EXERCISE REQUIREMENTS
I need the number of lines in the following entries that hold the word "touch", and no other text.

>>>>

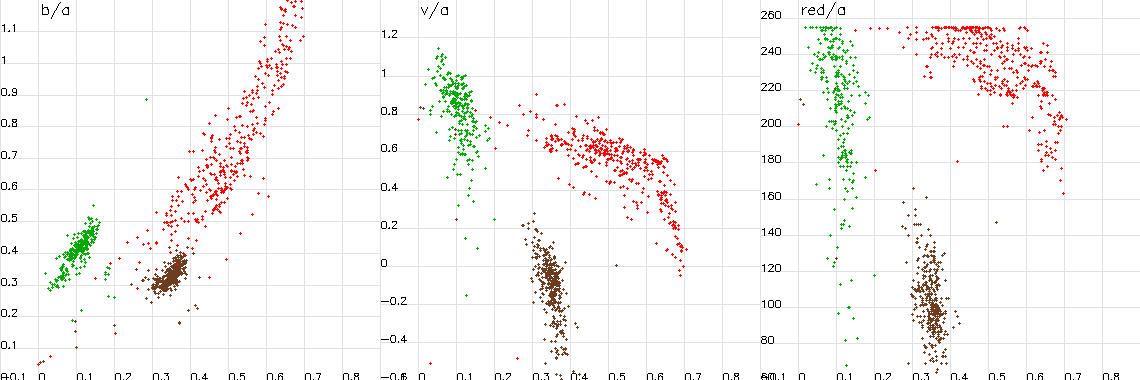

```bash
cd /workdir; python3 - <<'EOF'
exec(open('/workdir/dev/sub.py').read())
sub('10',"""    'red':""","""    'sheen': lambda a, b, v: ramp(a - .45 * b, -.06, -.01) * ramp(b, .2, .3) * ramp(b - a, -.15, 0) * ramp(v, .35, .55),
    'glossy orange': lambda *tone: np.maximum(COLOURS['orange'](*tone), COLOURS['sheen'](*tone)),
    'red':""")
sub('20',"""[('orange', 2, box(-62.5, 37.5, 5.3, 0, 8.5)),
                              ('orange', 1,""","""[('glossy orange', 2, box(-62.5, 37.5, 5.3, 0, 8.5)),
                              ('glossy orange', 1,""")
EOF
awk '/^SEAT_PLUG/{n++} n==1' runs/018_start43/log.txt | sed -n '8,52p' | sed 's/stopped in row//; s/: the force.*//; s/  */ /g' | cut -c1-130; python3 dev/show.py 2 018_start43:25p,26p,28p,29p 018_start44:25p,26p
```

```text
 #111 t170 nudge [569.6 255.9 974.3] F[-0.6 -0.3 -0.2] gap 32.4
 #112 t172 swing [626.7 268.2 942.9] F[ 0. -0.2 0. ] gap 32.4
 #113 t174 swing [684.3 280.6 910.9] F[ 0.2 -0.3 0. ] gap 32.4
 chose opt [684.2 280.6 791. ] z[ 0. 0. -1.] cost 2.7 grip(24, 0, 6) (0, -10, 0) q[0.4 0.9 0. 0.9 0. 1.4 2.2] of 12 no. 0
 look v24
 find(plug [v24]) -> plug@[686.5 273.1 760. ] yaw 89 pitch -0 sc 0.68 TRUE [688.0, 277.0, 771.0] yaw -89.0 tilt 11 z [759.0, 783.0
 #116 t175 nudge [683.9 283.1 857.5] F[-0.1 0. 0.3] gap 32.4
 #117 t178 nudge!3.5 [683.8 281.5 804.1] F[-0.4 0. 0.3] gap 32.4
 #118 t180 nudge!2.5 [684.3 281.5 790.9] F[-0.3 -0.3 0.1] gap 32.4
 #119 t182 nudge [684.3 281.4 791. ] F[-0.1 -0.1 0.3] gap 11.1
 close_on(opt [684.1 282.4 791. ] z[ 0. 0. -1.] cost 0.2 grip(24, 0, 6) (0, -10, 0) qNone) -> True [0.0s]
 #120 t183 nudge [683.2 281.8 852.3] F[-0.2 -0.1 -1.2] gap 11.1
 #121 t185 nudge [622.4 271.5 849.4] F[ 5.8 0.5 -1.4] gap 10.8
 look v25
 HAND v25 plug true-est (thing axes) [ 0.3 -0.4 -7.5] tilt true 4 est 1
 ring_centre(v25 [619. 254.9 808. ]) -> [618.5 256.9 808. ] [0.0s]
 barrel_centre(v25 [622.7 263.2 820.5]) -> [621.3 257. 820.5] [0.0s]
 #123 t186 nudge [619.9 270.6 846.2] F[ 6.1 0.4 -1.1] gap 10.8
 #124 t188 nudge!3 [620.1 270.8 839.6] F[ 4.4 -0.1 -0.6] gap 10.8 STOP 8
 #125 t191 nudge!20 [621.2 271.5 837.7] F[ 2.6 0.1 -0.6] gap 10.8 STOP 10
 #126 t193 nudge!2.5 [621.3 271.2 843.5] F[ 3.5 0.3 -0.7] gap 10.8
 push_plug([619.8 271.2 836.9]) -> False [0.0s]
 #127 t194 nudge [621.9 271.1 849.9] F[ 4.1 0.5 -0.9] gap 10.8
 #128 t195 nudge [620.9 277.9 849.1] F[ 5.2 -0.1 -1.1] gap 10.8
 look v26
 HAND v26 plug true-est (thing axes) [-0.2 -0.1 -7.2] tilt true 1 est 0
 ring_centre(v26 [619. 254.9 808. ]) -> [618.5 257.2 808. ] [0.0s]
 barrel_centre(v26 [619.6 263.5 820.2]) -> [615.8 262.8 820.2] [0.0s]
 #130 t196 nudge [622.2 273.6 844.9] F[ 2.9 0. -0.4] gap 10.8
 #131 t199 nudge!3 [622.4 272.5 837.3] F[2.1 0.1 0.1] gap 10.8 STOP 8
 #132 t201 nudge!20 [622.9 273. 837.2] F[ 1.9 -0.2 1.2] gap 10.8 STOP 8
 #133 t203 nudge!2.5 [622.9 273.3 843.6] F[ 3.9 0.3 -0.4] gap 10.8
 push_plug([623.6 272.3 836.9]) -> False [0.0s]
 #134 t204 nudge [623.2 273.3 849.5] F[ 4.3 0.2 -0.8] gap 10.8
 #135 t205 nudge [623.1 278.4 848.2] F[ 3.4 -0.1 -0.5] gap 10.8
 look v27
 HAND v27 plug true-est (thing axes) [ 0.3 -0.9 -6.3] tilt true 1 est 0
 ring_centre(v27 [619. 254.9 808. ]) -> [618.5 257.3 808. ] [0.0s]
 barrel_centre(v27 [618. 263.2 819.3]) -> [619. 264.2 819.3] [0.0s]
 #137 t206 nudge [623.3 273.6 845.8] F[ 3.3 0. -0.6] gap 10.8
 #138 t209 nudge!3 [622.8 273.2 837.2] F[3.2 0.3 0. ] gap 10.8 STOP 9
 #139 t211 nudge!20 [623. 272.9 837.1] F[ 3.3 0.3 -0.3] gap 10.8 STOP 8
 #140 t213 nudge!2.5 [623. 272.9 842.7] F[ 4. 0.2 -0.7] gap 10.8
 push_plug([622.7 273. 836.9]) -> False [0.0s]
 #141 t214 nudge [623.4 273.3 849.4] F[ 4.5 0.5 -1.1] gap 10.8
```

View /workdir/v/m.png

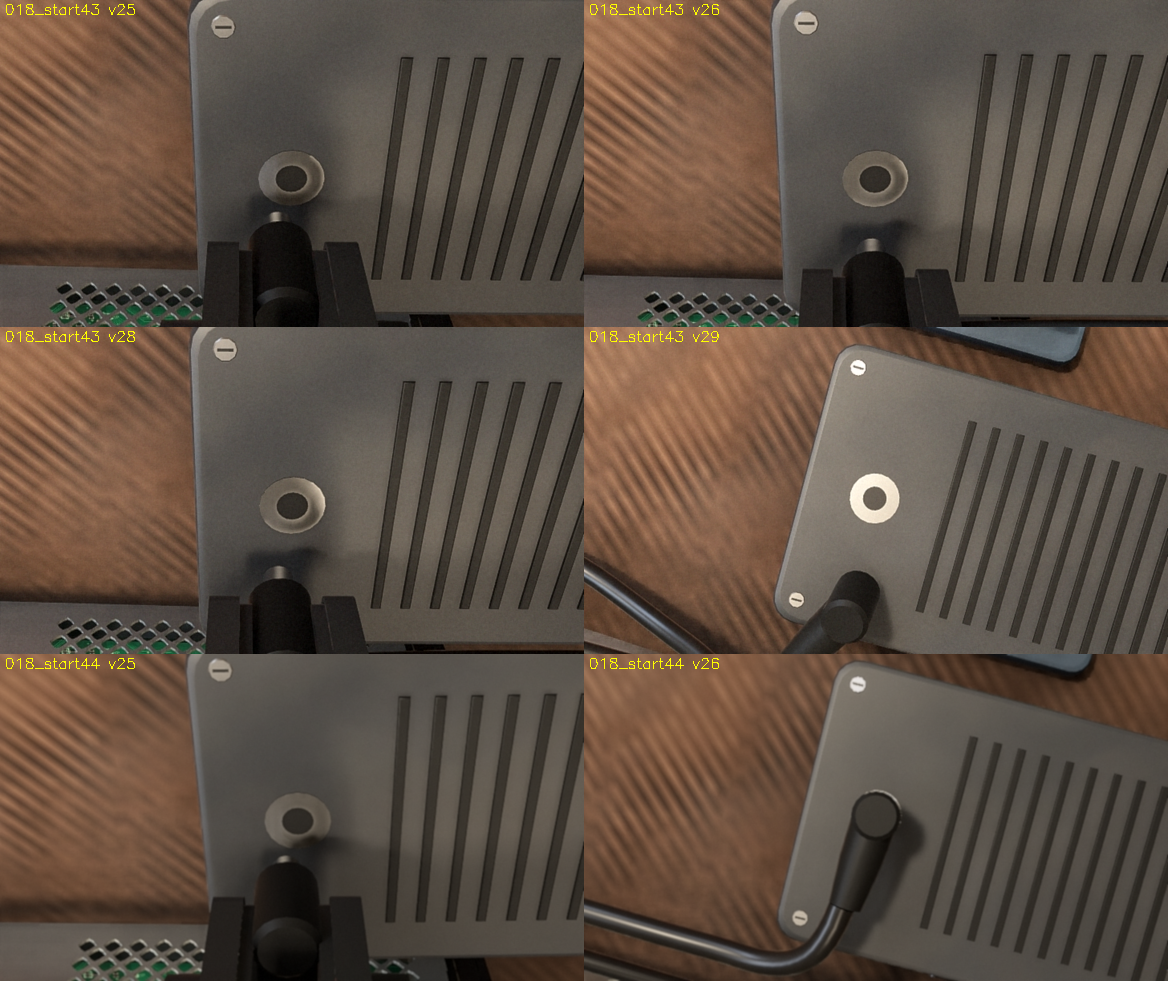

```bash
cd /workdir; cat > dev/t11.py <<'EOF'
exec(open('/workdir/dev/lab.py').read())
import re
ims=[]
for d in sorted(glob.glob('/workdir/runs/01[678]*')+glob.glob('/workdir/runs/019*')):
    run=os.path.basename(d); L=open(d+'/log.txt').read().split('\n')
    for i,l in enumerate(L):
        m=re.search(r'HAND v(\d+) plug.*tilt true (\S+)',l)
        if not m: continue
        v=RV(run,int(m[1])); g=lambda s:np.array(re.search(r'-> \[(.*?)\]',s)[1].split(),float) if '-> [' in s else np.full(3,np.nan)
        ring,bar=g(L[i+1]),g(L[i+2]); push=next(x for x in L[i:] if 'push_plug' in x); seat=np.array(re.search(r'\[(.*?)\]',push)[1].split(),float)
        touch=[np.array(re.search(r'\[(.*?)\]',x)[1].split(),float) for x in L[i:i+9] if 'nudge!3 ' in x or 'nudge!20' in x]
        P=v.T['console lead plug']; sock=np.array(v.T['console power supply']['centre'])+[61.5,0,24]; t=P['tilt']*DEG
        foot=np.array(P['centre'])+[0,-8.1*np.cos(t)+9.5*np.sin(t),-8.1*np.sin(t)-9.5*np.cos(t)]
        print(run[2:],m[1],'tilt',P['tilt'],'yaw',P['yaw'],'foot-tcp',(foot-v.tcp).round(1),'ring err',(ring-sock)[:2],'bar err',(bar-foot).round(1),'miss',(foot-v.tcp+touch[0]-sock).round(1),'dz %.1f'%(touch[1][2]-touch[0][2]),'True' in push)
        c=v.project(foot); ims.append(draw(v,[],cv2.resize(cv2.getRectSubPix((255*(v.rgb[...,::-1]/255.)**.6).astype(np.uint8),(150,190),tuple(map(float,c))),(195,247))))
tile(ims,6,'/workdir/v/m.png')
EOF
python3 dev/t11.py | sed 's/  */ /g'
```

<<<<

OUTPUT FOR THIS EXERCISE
2